«En aquel tiempo, dijo Jesús a sus discípulos: “Os aseguro que difícilmente entrará un rico en el reino de los cielos. Lo repito: Más fácil le es a un camello pasar por el ojo de una aguja que a un rico entrar en el reino de Dios”. Al oírlo, los discípulos dijeron espantados: “Entonces, ¿quién puede salvarse?”. Jesús se les quedó mirando y les dijo: “Para los hombres es imposible; pero Dios lo puede todo”. Entonces le dijo Pedro: “Pues nosotros lo hemos dejado todo y te hemos seguido; ¿qué nos va a tocar?”. Jesús les dijo: “Os aseguro: cuando llegue la renovación, y el Hijo del hombre se siente en el trono de su gloria, también vosotros, los que me habéis seguido, os sentaréis en doce tronos para regir a las doce tribus de Israel. El que por mí deja casa, hermanos o hermanas, padre o madre, mujer, hijos o tierras, recibirá cien veces más, y heredará la vida eterna. Muchos primeros serán últimos y muchos últimos serán primeros”». (Mt 19,23-30)
La advertencia del evangelio es muy clara: “Os aseguro que difícilmente entrará un rico en el reino de los cielos”. Y, para mayor énfasis lo vuelve a repetir. El evangelio dice lo mismo con otras palabras: “si no vendéis todos vuestros bienes no podréis entrar en el reino de los cielos” y, “si no os hacéis como niños no entraréis en el reino de los cielos”. ¿Por qué esta dificultad? Nadie puede estar en plena comunión con Dios si no está completamente abandonado a su amor. Esto no lo puede hacer el rico. Ahora bien, conviene precisar quién es rico. No solamente el que tiene bienes materiales sino que todos aquellos que presentan sus posesiones, también lo que llamamos nuestros derechos, nuestras razones, nuestros deseos, y todo aquello que reclamamos como nuestro, pues quien algo tiene y defiende, es rico.

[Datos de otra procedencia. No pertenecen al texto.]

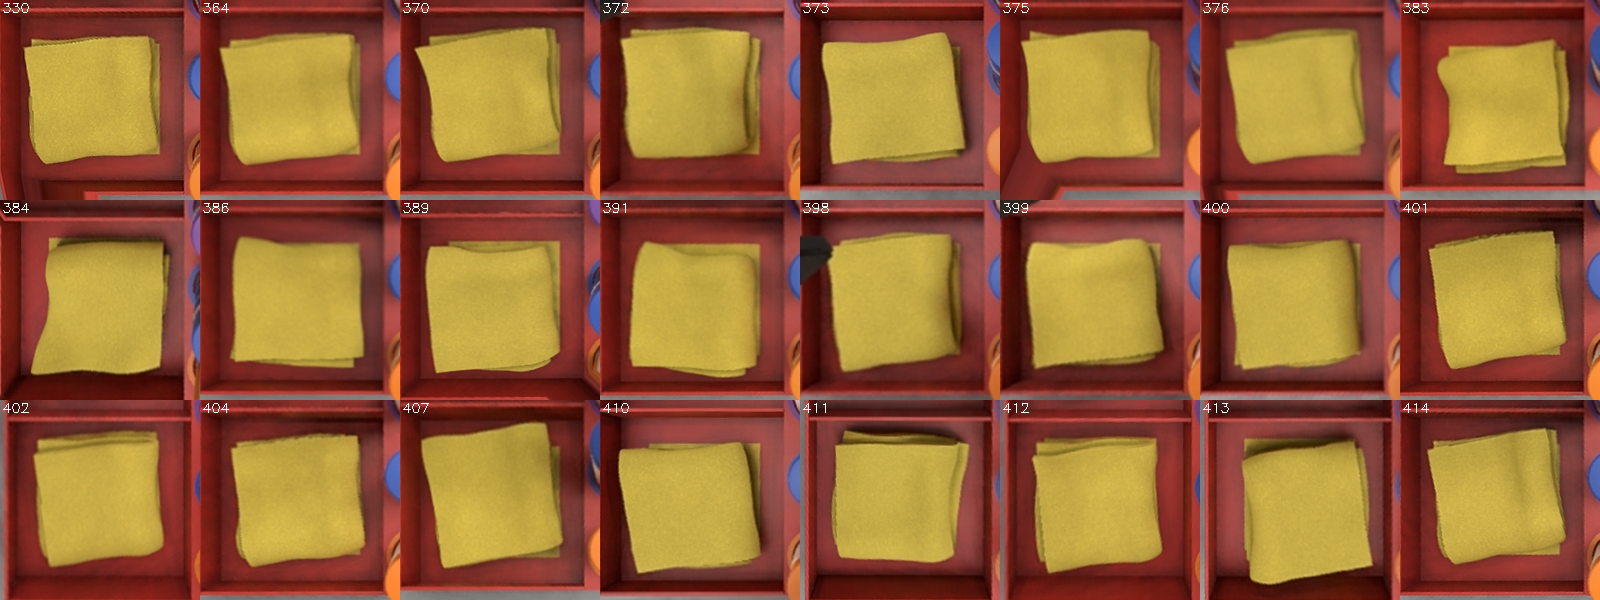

¿Qué es lo que impide que un rico herede el Reino? No exactamente sus riquezas sino lo que estas comportan. Pues todo rico se convierte necesariamente en un asesino, ya que si alguien intenta arrebatarnos nuestras posesiones —nuestra razón, nuestros derechos, o cualquier cosa que queramos defender— se convierte en nuestro enemigo, al que hay que rechazar y matar aunque solo sea en nuestro corazón. Muy bien lo describía Francisco de Asís: si yo tengo un campo, por ejemplo, tendré que defenderlo para que nadie me lo arrebate. Habré de ponerle vigilancia y el vigilante deberá estar armado como medida disuasoria. Y si, a pesar de todo, alguien intenta arrebatármelo, habrá que hacer uso del arma y matar al asaltante; por tanto, si tengo un campo, me convertiré, tarde o temprano, en un asesino. Por lo que no quiero tener nada.
El cristiano sabe, por su parte, que nada tiene como propio, pues todo lo que posee lo obtiene como gracia. Por lo tanto, no exige, no defiende, se abandona al amor de Dios y bendice por todo lo que se le concede, agradable o desagradable. Ni murmura ni se queja sino que bendice en todo tiempo.
Ahora bien, este despojamiento no es fin en sí mismo; Dios no nos quiere pobres, sino que ha venido a llenarnos de sus riquezas, pero para poder ser llenados de Dios hemos de estar vacíos de nosotros mismos, pues si estamos llenos de nosotros no podemos ser llenados de Dios. Por eso añade Jesús a sus discípulos, a aquellos que lo han dejado todo: “El que por mí deja, padre o madre, mujer, hijos o tierras, recibirá cien veces más, y heredará la vida eterna.” Pues como dijo un buen conocedor del despojamiento interior: “para ir a donde no sabes, has de ir por donde no sabes. Para tenerlo todo has de darlo todo”.